I think Prime Minister Recep Tayyip Erdoğan's new government will be able
to hold out until the local elections. Then the critical issue will be how
much electoral support the Justice and Development Party (AK Party) gets. We
have to consider two scenarios: First, a substantial decline in its public
support, which some estimated at 50 percent before the corruption scandal;
let's say it falls under 45 percent, at least. Second, the party could
sustain very little damage to its support.
Neither of these scenarios disperses the clouds of political uncertainty.

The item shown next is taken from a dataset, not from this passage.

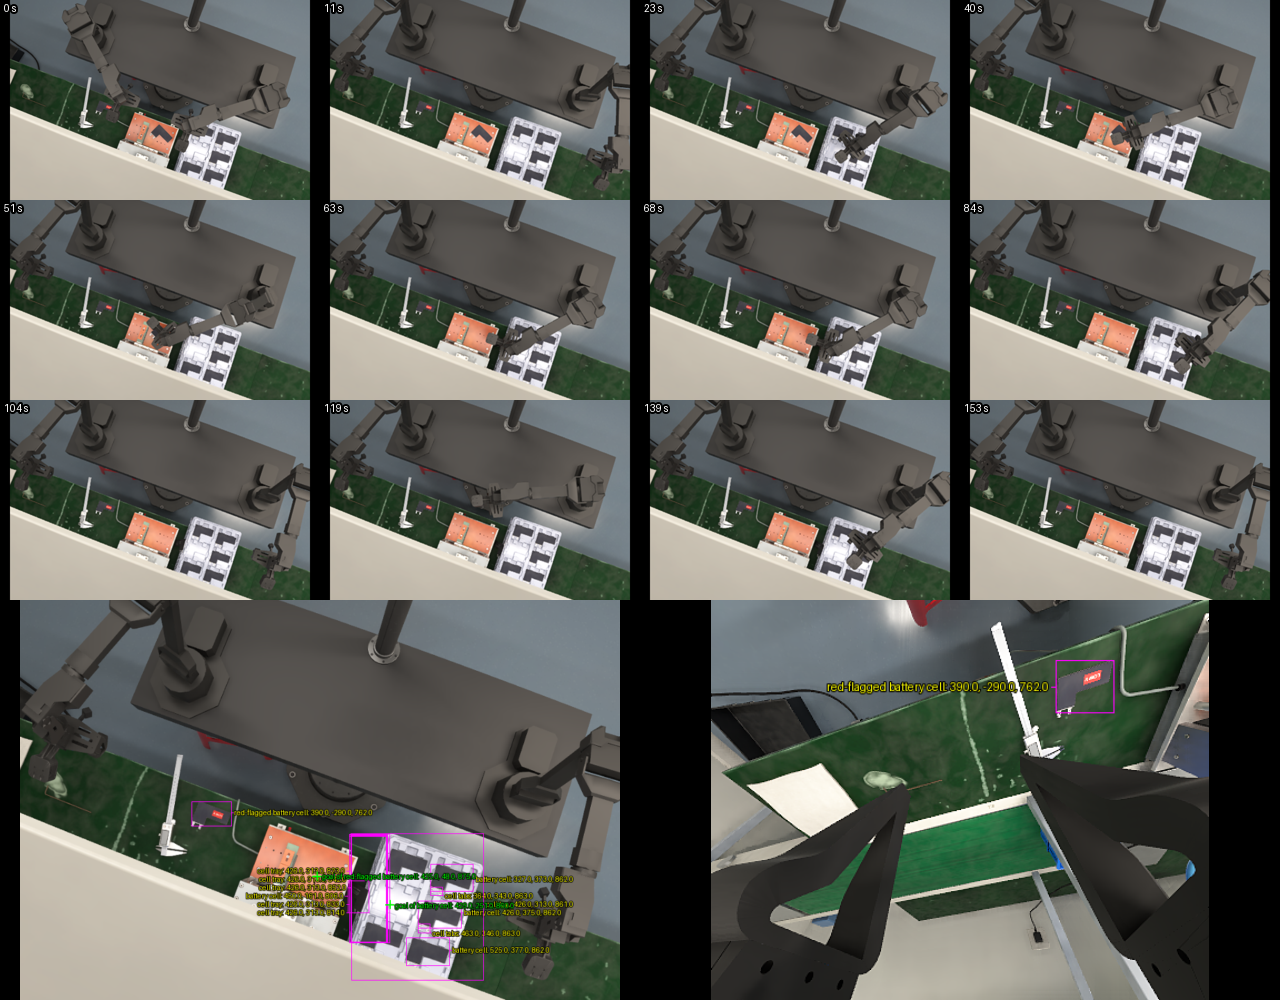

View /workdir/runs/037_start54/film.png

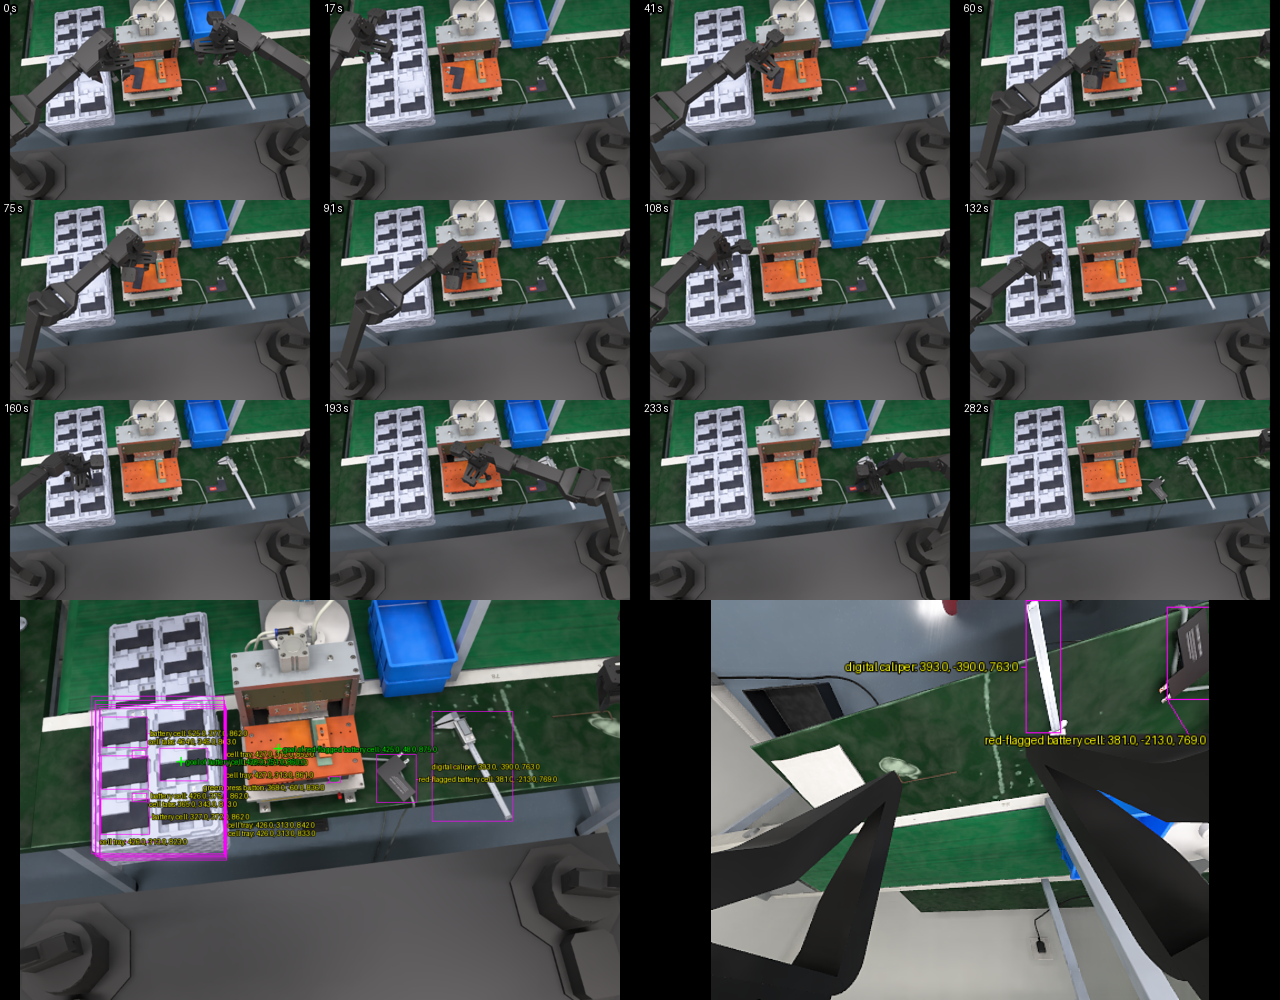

If the damage to the ruling party is limited, I think the path toward an
authoritarian regime à la Vladimir Putin, including a Russian-style
presidential system, will be basically cleared. This would augur nothing good
for investment in general, and for foreign direct investment (FDI) in
particular, since a drift toward authoritarianism would jeopardize Turkey's EU
bid and damage investor confidence in the rule of law. Let me also note that
most of Turkey's FDI comes from the EU.
If the damage is substantial, I'm afraid that political uncertainty will
not decrease. On the contrary, it will get even worse. Will Mr. Erdoğan
insist on pursuing his presidential ambitions? If the answer is yes, the
result of the presidential election in July must be awaited. If the answer is
no, another question arises: Will he give up political life? The answer to
this question doesn't matter. Should one expect a split in the ruling party
if that happens? As long as these questions remain unanswered, political and
economic reforms will be postponed and all kinds of investment will be
discouraged. This means lower growth and higher unemployment.